Occupation Profile for Tax Examiners, Collectors, and Revenue Agents
Determine tax liability or collect taxes from individuals or business firms according to prescribed laws and regulations.
Signficant Points
- Tax examiners, collectors, and revenue agents work for Federal, State, and local governments.
- Employment is expected to have little or no change, but the large number of retirements over the next 10 years should create many job openings.
- Competition will be greatest for positions with the Internal Revenue Service.
Knowledge
- Customer and Personal Service — Knowledge of principles and processes for providing customer and personal services. This includes customer needs assessment, meeting quality standards for services, and evaluation of customer satisfaction.
- Law and Government — Knowledge of laws, legal codes, court procedures, precedents, government regulations, executive orders, agency rules, and the democratic political process.
- Computers and Electronics — Knowledge of circuit boards, processors, chips, electronic equipment, and computer hardware and software, including applications and programming.
- English Language — Knowledge of the structure and content of the English language including the meaning and spelling of words, rules of composition, and grammar.
- Mathematics — Knowledge of arithmetic, algebra, geometry, calculus, statistics, and their applications.
Skills
- Active Listening — Giving full attention to what other people are saying, taking time to understand the points being made, asking questions as appropriate, and not interrupting at inappropriate times.
- Active Learning — Understanding the implications of new information for both current and future problem-solving and decision-making.
- Speaking — Talking to others to convey information effectively.
- Mathematics — Using mathematics to solve problems.

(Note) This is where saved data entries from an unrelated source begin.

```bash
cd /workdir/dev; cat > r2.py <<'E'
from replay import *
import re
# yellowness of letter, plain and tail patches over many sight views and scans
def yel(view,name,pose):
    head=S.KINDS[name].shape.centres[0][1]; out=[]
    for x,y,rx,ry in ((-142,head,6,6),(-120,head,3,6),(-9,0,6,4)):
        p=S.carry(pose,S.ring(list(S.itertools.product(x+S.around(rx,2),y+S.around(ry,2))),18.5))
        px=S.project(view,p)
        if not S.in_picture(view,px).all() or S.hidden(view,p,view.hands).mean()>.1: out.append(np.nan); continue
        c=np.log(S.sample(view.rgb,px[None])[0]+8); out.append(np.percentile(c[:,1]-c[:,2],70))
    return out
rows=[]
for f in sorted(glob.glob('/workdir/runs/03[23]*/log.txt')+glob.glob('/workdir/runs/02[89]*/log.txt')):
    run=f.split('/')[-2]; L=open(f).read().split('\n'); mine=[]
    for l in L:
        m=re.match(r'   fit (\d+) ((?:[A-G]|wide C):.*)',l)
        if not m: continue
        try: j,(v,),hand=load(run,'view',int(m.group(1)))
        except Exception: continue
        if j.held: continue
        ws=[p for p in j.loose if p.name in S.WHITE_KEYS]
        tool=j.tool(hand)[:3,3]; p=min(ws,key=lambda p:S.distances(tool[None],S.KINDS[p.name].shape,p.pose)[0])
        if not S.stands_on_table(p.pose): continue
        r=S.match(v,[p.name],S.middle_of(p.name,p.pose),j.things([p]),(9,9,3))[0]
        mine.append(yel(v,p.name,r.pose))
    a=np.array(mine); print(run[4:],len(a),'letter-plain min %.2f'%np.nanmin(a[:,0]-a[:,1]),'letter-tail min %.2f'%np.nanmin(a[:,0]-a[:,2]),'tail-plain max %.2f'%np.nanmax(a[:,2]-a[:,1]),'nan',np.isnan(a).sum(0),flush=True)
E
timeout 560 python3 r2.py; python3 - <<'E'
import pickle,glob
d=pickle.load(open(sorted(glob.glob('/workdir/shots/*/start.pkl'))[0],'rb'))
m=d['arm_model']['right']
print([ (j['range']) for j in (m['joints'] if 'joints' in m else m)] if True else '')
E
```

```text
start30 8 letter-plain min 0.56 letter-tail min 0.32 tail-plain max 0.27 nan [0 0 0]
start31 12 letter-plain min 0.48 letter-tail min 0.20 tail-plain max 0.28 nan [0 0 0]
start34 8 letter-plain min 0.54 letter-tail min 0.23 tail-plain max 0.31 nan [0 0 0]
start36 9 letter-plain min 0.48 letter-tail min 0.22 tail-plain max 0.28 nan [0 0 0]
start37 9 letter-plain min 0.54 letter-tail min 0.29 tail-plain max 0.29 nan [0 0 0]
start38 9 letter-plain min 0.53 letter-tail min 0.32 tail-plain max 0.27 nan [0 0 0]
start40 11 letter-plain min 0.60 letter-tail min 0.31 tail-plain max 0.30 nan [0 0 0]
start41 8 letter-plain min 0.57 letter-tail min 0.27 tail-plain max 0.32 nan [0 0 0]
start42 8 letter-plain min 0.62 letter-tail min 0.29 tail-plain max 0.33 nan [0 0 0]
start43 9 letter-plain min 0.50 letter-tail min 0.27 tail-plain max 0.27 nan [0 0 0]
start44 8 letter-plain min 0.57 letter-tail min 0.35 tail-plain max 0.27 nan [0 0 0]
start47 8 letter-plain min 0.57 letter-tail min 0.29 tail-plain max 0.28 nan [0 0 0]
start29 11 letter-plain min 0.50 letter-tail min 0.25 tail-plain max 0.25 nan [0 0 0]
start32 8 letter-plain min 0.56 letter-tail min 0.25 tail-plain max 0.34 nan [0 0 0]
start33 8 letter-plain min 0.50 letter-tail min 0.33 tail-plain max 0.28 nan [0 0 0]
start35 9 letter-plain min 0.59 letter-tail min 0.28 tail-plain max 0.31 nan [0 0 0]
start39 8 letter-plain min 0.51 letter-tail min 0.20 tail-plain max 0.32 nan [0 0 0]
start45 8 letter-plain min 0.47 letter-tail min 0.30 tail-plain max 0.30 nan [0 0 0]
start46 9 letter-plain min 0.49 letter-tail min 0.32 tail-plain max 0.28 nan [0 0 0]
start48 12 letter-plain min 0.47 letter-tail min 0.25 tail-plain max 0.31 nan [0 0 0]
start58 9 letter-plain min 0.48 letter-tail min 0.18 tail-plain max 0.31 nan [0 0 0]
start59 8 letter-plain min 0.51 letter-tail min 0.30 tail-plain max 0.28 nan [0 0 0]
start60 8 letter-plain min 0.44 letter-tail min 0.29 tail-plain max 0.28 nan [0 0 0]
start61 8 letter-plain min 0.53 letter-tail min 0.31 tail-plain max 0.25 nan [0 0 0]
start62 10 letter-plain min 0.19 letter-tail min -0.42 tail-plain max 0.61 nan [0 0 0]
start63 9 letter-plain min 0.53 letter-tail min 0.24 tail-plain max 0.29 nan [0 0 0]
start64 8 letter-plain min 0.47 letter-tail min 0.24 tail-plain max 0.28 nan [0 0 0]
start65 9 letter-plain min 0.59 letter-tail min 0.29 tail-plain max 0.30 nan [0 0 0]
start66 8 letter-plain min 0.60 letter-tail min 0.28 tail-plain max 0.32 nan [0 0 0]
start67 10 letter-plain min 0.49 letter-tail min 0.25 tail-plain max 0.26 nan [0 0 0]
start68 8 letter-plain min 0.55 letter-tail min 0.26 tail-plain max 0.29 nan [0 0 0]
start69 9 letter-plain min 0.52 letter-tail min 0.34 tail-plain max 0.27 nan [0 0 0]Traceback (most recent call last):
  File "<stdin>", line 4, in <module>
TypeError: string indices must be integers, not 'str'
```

- Reading Comprehension — Understanding written sentences and paragraphs in work related documents.
Abilities
- Oral Comprehension — The ability to listen to and understand information and ideas presented through spoken words and sentences.
- Written Comprehension — The ability to read and understand information and ideas presented in writing.
- Oral Expression — The ability to communicate information and ideas in speaking so others will understand.
- Deductive Reasoning — The ability to apply general rules to specific problems to produce answers that make sense.
- Information Ordering — The ability to arrange things or actions in a certain order or pattern according to a specific rule or set of rules (e.g., patterns of numbers, letters, words, pictures, mathematical operations).